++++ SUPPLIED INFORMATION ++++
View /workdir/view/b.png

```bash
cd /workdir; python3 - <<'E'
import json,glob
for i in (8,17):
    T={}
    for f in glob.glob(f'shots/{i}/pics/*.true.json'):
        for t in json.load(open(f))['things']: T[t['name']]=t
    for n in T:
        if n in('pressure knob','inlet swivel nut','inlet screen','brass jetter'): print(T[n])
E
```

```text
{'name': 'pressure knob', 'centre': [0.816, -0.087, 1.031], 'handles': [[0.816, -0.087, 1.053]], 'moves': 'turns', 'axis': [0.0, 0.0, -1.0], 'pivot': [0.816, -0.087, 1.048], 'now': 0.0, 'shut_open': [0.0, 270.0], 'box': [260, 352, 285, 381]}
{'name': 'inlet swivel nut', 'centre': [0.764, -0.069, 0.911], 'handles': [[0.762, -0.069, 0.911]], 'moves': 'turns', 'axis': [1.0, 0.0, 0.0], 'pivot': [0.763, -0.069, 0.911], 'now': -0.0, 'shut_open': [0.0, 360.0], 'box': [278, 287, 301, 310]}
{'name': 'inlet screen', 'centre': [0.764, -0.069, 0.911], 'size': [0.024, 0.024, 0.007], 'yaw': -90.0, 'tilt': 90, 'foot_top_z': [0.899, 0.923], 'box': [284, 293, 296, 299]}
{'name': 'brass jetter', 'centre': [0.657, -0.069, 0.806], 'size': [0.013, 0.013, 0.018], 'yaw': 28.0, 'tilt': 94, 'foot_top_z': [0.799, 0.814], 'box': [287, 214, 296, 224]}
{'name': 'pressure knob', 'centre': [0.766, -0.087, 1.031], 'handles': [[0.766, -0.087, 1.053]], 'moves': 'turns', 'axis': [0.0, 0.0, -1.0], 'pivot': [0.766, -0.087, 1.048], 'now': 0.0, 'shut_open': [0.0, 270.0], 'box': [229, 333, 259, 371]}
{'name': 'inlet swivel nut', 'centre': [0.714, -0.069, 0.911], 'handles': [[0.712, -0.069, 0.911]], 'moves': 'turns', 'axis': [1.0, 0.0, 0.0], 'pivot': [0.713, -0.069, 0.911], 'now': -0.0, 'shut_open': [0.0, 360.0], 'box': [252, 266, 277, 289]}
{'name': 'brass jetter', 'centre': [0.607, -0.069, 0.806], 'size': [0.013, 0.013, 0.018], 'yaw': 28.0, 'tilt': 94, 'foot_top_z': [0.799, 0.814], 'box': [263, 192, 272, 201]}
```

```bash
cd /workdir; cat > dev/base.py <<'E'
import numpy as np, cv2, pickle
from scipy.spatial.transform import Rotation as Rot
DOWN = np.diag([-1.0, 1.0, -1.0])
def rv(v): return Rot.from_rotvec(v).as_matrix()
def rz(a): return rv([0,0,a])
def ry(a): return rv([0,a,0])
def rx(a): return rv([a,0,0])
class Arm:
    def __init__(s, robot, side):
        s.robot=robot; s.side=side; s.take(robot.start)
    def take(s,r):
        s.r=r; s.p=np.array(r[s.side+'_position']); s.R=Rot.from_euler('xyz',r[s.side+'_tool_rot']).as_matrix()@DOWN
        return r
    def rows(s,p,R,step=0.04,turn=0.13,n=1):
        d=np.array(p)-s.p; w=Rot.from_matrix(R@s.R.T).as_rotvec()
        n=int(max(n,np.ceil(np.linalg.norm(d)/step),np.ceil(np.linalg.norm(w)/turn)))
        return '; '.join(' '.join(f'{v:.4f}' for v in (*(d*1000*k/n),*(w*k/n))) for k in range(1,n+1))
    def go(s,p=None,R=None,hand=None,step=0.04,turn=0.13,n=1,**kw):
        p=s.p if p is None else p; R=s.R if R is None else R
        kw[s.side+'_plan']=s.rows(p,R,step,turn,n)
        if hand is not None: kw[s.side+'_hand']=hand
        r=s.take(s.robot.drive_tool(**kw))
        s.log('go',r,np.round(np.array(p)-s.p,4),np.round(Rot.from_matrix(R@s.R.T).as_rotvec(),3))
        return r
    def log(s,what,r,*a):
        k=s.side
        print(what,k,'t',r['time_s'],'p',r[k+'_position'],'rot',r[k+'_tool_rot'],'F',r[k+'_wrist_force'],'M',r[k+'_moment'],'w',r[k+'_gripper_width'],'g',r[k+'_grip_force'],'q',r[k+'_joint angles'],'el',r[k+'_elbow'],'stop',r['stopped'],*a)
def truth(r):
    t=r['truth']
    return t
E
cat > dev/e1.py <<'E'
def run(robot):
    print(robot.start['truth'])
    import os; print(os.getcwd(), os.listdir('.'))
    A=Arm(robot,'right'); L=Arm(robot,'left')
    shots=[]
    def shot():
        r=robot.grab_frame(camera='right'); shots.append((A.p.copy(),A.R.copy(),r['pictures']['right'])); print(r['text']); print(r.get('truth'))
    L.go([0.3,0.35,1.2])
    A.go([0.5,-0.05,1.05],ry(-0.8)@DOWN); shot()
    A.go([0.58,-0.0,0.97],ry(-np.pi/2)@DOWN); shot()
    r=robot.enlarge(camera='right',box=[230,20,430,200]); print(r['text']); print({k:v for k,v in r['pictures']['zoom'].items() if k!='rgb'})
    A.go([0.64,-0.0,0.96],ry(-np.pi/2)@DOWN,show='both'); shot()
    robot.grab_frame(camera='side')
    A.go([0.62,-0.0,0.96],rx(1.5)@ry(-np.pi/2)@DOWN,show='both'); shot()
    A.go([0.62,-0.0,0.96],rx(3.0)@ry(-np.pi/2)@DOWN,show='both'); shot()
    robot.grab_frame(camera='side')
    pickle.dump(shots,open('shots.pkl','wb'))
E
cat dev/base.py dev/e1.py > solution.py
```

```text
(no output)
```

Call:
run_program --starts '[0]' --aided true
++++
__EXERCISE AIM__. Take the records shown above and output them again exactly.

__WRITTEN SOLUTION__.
View /workdir/view/b.png

```bash
cd /workdir; python3 - <<'E'
import json,glob
for i in (8,17):
    T={}
    for f in glob.glob(f'shots/{i}/pics/*.true.json'):
        for t in json.load(open(f))['things']: T[t['name']]=t
    for n in T:
        if n in('pressure knob','inlet swivel nut','inlet screen','brass jetter'): print(T[n])
E
```

```text
{'name': 'pressure knob', 'centre': [0.816, -0.087, 1.031], 'handles': [[0.816, -0.087, 1.053]], 'moves': 'turns', 'axis': [0.0, 0.0, -1.0], 'pivot': [0.816, -0.087, 1.048], 'now': 0.0, 'shut_open': [0.0, 270.0], 'box': [260, 352, 285, 381]}
{'name': 'inlet swivel nut', 'centre': [0.764, -0.069, 0.911], 'handles': [[0.762, -0.069, 0.911]], 'moves': 'turns', 'axis': [1.0, 0.0, 0.0], 'pivot': [0.763, -0.069, 0.911], 'now': -0.0, 'shut_open': [0.0, 360.0], 'box': [278, 287, 301, 310]}
{'name': 'inlet screen', 'centre': [0.764, -0.069, 0.911], 'size': [0.024, 0.024, 0.007], 'yaw': -90.0, 'tilt': 90, 'foot_top_z': [0.899, 0.923], 'box': [284, 293, 296, 299]}
{'name': 'brass jetter', 'centre': [0.657, -0.069, 0.806], 'size': [0.013, 0.013, 0.018], 'yaw': 28.0, 'tilt': 94, 'foot_top_z': [0.799, 0.814], 'box': [287, 214, 296, 224]}
{'name': 'pressure knob', 'centre': [0.766, -0.087, 1.031], 'handles': [[0.766, -0.087, 1.053]], 'moves': 'turns', 'axis': [0.0, 0.0, -1.0], 'pivot': [0.766, -0.087, 1.048], 'now': 0.0, 'shut_open': [0.0, 270.0], 'box': [229, 333, 259, 371]}
{'name': 'inlet swivel nut', 'centre': [0.714, -0.069, 0.911], 'handles': [[0.712, -0.069, 0.911]], 'moves': 'turns', 'axis': [1.0, 0.0, 0.0], 'pivot': [0.713, -0.069, 0.911], 'now': -0.0, 'shut_open': [0.0, 360.0], 'box': [252, 266, 277, 289]}
{'name': 'brass jetter', 'centre': [0.607, -0.069, 0.806], 'size': [0.013, 0.013, 0.018], 'yaw': 28.0, 'tilt': 94, 'foot_top_z': [0.799, 0.814], 'box': [263, 192, 272, 201]}
```

```bash
cd /workdir; cat > dev/base.py <<'E'
import numpy as np, cv2, pickle
from scipy.spatial.transform import Rotation as Rot
DOWN = np.diag([-1.0, 1.0, -1.0])
def rv(v): return Rot.from_rotvec(v).as_matrix()
def rz(a): return rv([0,0,a])
def ry(a): return rv([0,a,0])
def rx(a): return rv([a,0,0])
class Arm:
    def __init__(s, robot, side):
        s.robot=robot; s.side=side; s.take(robot.start)
    def take(s,r):
        s.r=r; s.p=np.array(r[s.side+'_position']); s.R=Rot.from_euler('xyz',r[s.side+'_tool_rot']).as_matrix()@DOWN
        return r
    def rows(s,p,R,step=0.04,turn=0.13,n=1):
        d=np.array(p)-s.p; w=Rot.from_matrix(R@s.R.T).as_rotvec()
        n=int(max(n,np.ceil(np.linalg.norm(d)/step),np.ceil(np.linalg.norm(w)/turn)))
        return '; '.join(' '.join(f'{v:.4f}' for v in (*(d*1000*k/n),*(w*k/n))) for k in range(1,n+1))
    def go(s,p=None,R=None,hand=None,step=0.04,turn=0.13,n=1,**kw):
        p=s.p if p is None else p; R=s.R if R is None else R
        kw[s.side+'_plan']=s.rows(p,R,step,turn,n)
        if hand is not None: kw[s.side+'_hand']=hand
        r=s.take(s.robot.drive_tool(**kw))
        s.log('go',r,np.round(np.array(p)-s.p,4),np.round(Rot.from_matrix(R@s.R.T).as_rotvec(),3))
        return r
    def log(s,what,r,*a):
        k=s.side
        print(what,k,'t',r['time_s'],'p',r[k+'_position'],'rot',r[k+'_tool_rot'],'F',r[k+'_wrist_force'],'M',r[k+'_moment'],'w',r[k+'_gripper_width'],'g',r[k+'_grip_force'],'q',r[k+'_joint angles'],'el',r[k+'_elbow'],'stop',r['stopped'],*a)
def truth(r):
    t=r['truth']
    return t
E
cat > dev/e1.py <<'E'
def run(robot):
    print(robot.start['truth'])
    import os; print(os.getcwd(), os.listdir('.'))
    A=Arm(robot,'right'); L=Arm(robot,'left')
    shots=[]
    def shot():
        r=robot.grab_frame(camera='right'); shots.append((A.p.copy(),A.R.copy(),r['pictures']['right'])); print(r['text']); print(r.get('truth'))
    L.go([0.3,0.35,1.2])
    A.go([0.5,-0.05,1.05],ry(-0.8)@DOWN); shot()
    A.go([0.58,-0.0,0.97],ry(-np.pi/2)@DOWN); shot()
    r=robot.enlarge(camera='right',box=[230,20,430,200]); print(r['text']); print({k:v for k,v in r['pictures']['zoom'].items() if k!='rgb'})
    A.go([0.64,-0.0,0.96],ry(-np.pi/2)@DOWN,show='both'); shot()
    robot.grab_frame(camera='side')
    A.go([0.62,-0.0,0.96],rx(1.5)@ry(-np.pi/2)@DOWN,show='both'); shot()
    A.go([0.62,-0.0,0.96],rx(3.0)@ry(-np.pi/2)@DOWN,show='both'); shot()
    robot.grab_frame(camera='side')
    pickle.dump(shots,open('shots.pkl','wb'))
E
cat dev/base.py dev/e1.py > solution.py
```

```text
(no output)
```

Call:
run_program --starts '[0]' --aided true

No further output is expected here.